Хотя с тех пор, как «стало можно», их напечатали, но они так и не заняли своего места в истории нашей словесности. Общеизвестная история литературы или живописи советского времени не пересмотрена, там всё остается так, как это было в официальной версии. Там есть Вознесенский, Евтушенко, Кушнер… Естественно, Бродский усложнил эту картину, потому что от него уже никуда не денешься. Но изумительные литературные имена, названные мной, остаются как будто нелегализованными, неизвестными широкому кругу читателей.

А что насчет Москвы?

В Москве у меня тоже были литературные знакомые и друзья. Прекрасный поэт Александр Величанский, которого тоже теперь мало кто знает. Позднее — Иван Жданов, Алексей Парщиков, которые занимали несколько «двойную» позицию: они учились в Литературном институте, но вместе с тем явно не принадлежали традиции советской поэзии. В нашем кругу поступать в Литинститут было почти то же, что вступить в партию. Может, это и несправедливо, но так мы к этому относились. Из художников я могу назвать Михаила Матвеевича Шварцмана — эпохальный художник и тоже до сих пор известный в достаточно узком кругу. Он не участвовал в знаменитых скандальных выставках вроде славной «Бульдозерной». Он и никогда не был в Союзе художников, хотя некоторые его ученики прекрасно туда вступали — и они ему помогали. В то время человек, не состоящий в Союзе художников, не мог купить хорошие краски, кисти, холст. Всё это продавалось только в спецмагазинах. Так же как для членов Союза писателей была своя книжная лавка, где они могли свободно купить то, что для нас оставалось недоступным. И другие художники, так или иначе в начале пути связанные с мастерской Фаворского, — Александр Корноухов, Александр Лазаревич (он был моим первым мужем)…

Был еще круг гуманитариев, прекрасных ученых, которые как раз работали в тех же советских академических институтах и университетах. По прошествии лет кажется, с одной стороны, что невозможно провести в этой сфере четкую грань: где культура «первая», а где «вторая». Но, с другой стороны, мы все прекрасно понимаем, что Аверинцев, Бибихин, Гаспаров, Вячеслав Иванов, Гуревич были очень четко отделены от своих коллег с тех же кафедр. Где пролегала эта линия, как очерчивался этот круг?

В нашем гуманитарном кругу тогда это называлось «элитой» — все, кого вы назвали: Лотман, Аверинцев, Мамардашвили, Пятигорский. Можно, упрощая, назвать их тартуским кругом.
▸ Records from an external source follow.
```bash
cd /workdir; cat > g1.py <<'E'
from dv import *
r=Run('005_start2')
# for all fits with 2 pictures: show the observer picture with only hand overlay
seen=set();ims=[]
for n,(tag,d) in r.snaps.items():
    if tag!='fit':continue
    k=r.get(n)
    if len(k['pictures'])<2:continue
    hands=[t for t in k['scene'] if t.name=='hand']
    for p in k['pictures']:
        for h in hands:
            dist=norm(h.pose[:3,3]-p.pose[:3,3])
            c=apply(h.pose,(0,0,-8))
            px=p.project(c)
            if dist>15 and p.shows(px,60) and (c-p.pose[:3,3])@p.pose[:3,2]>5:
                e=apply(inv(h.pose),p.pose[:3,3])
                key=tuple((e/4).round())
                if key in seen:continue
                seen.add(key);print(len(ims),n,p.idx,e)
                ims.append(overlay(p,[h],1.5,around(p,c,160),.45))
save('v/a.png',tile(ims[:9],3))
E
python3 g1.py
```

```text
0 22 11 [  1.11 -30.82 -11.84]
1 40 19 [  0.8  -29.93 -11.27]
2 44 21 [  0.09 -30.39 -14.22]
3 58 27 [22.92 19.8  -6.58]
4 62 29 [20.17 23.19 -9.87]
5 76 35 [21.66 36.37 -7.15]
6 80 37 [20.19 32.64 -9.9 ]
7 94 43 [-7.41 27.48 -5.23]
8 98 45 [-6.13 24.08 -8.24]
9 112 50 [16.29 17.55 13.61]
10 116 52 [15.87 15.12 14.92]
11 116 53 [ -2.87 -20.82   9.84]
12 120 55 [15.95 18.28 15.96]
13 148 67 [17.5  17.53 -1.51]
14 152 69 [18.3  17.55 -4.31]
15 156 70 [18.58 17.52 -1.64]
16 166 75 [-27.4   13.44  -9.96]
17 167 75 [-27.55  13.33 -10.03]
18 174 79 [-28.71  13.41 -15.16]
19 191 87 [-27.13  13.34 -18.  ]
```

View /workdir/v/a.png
Все они публиковались в тартуских изданиях «Семиотики». Семиотика и структурализм были ведущим движением времени (Сергей Сергеевич Аверинцев к этому движению не принадлежал). Владимир Вениаминович Бибихин стал известен позже. У них было несколько другое положение: худо-бедно, но все они были включены в научные институты, в какие-то проекты, издавали статьи в общих сборниках. Труднее для них было издать книгу. Тем не менее были специальные издания Академии наук, которые у меня сохранились: напечатанные на плохой бумаге, тесным шрифтом. Приходилось глаза ломать, но там мы могли читать то, что в широкой прессе не обсуждалось. Все эти великие гуманитарии были совершенно внутренне определенными люди, у них не было никакой двусмысленности в отношении к тому, что происходит. Вместе с тем они не оказались в подвалах или на чердаках, как писатели или художники.

Что их отделяло от коллег? Я бы сказала — всё. Если бы о Петрарке писали Бибихин и «обыкновенный» старший научный сотрудник, вы бы увидели два абсолютно разных сочинения. Люди, которые были сначала моими учителями, старшими друзьями, а потом и просто друзьями, — они были включены в мировой процесс гуманитарной учёности. Они выросли каким-то образом из него, каждый по-своему.